Le Zovirax est un médicament préconisé dans le traitement de l’herpès. Il fait souvent l’objet de polémiques au point que nombreux sont ceux qui le mettent dans la liste des médicaments non remboursés par la sécurité sociale.

Le fait est que les patients qui se voient prescrire du Zovirax ne se heurtent pas réellement à un défaut de remboursement étant donné que le Zovirax, même s’il peut être remplacé par d’autres médicaments, ne fait pas non plus partie des traitements sans effet réel sur le patient traité.

Les explications dans les développements qui suivent :

Comment un médicament devient-il non remboursable ?

Pour qu’un médicament comme le Zovirax devienne non remboursable ou remboursable de manière partielle par la sécurité sociale, une évaluation du médicament en question, de ses conditions de prescription et de ses modalités de délivrance est réalisée par la haute autorité de santé.

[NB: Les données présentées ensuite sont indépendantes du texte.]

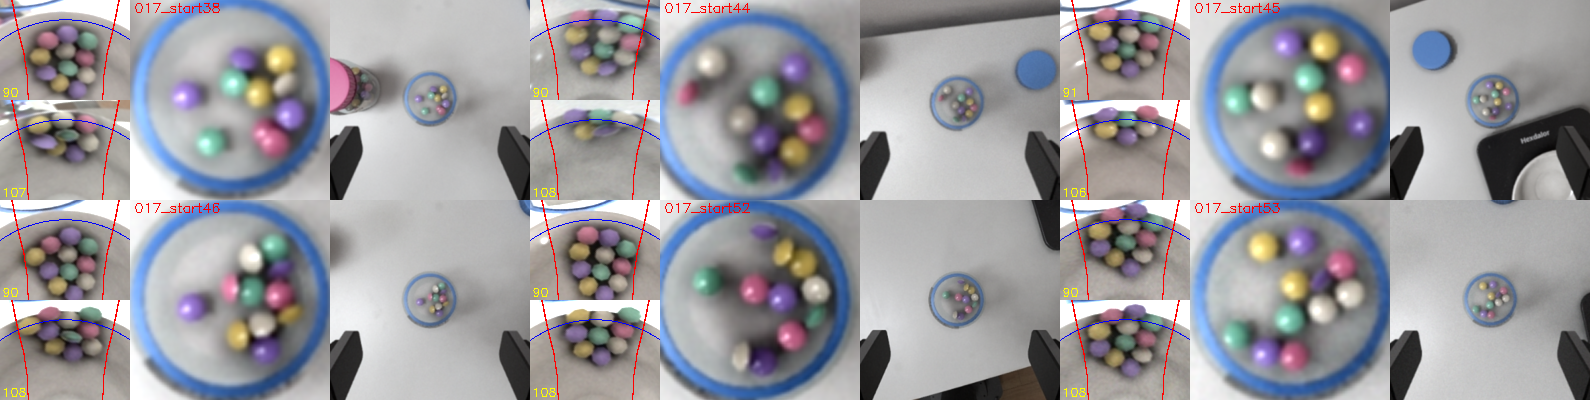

Cette dernière tient alors compte d’un facteur clé dans le cadre de l’utilisation du Zovirax, le service médical rendu, connu sous le sigle SMR. Si ce dernier est faible, les risques s’agrandissent pour le médicament concerné de se voir appliqué un remboursement partiel voire même un non-remboursement.

Par contre, lorsque le médicament est irremplaçable, c’est-à-dire, ne connait aucun équivalent sur le marché et coûte cher au patient, la haute autorité de santé donne souvent un avis favorable à un remboursement intégral par la sécurité sociale.

Revenant au SMR, ce dernier se divise en trois catégories, à savoir, le SMR majeur qui bénéficie d’un taux de remboursement de 65%, le SMR modéré qui bénéficie d’un taux de remboursement de 30% et enfin, le SMR faible, remboursé à seulement 15%.

Enfin, un médicament dont les effets ne sont pas concluants se voit tout simplement appliquer un non remboursement.

A quelle catégorie appartient le Zovirax ?

Pour l’heure, le Zovirax appartient à la catégorie des médicaments dotés d’un SMR faible ce qui le place parmi les traitements sujets à un taux de remboursement de 15%.

Toutefois, des réformes ont été engagées depuis 2015 dans la perspective de supprimer ce taux de 15% pour ne plus appliquer que les taux de 30 et de 65%. Une autre alternative a aussi été envisagée, celle d’un taux unique de remboursement, sans que le taux en question ait pu être arrêté.

Enfin, la dernière option était la création d’un remboursement dérogatoire temporaire, mais pour les médicaments à la fois peu efficaces et sans remplacement envisageable.

Pour conclure, le Zovirax se rembourse actuellement suivant un taux de 15% du fait de son SMR faible. Toutefois, des alternatives à ce traitement existent. Le mieux est de les favoriser pour pouvoir être remboursé à 100% à condition que le médecin traitant émette un avis favorable.

Cette solution semble être la bonne en attendant les réformes sur le taux de remboursement des médicaments par la sécurité sociale.